KeyboardInterrupt eats my error and then won't be caught
Philip Semanchuk
philip at semanchuk.com
Sat Jun 20 16:30:58 EDT 2009
On Jun 20, 2009, at 7:41 AM, Piet van Oostrum wrote:
> After my previous experiment I was curious how this works with
> input(). I replaced the sem.acquire() with raw_input() and ran the
> same
> tests. Now the inner exception is really taken so it works like the OP
> expected.
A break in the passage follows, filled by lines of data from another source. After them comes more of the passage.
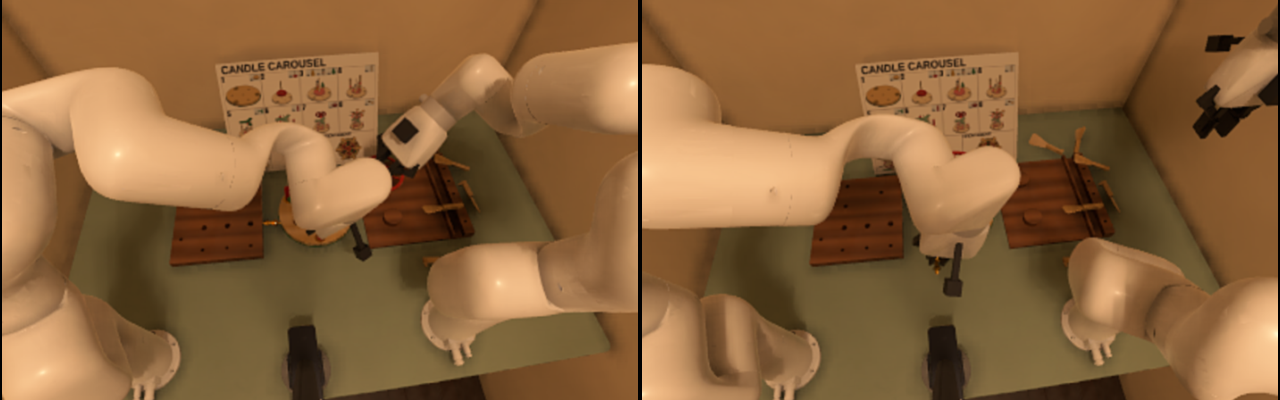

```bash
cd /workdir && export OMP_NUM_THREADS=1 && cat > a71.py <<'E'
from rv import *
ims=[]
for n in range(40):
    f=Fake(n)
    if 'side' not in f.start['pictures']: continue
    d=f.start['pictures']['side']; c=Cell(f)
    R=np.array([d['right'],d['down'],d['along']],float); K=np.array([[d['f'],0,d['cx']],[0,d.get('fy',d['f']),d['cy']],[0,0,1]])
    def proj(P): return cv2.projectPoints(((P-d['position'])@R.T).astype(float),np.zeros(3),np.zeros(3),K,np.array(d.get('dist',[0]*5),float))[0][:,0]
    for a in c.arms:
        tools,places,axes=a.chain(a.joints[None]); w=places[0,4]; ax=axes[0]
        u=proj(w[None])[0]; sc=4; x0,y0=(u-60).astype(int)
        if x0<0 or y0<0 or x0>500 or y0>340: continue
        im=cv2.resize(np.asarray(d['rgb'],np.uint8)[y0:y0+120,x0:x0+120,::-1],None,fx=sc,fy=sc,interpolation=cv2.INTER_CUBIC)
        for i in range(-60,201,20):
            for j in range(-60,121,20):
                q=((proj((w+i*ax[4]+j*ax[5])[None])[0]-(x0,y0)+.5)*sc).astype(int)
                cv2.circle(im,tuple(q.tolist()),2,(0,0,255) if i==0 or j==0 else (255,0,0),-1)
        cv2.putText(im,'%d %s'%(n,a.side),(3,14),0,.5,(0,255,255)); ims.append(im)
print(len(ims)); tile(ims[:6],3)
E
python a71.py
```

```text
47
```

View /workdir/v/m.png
The exception, however is KeyboardInterrupt, not the special
> exception from the IPC module.
>
> So I looked in the source code how they did it:
> The code is in Parser/myreadline.c.
>
> This code for input in function calls PyErr_CheckSignals() and
> PyOS_InterruptOccurred() for a proper handling of the interrupt. So it
> seems the OP should do something similar. Onl;y to deliver the custom
> error you will have to do some other stuff. I don't know what but
> maybe
> calling PyErr_SetString is sufficient as it might overwrite the
> KeyboardInterrupt stuff.
Thank you Greg and especially Piet for going to the trouble of
installing posix_ipc and experimenting with it.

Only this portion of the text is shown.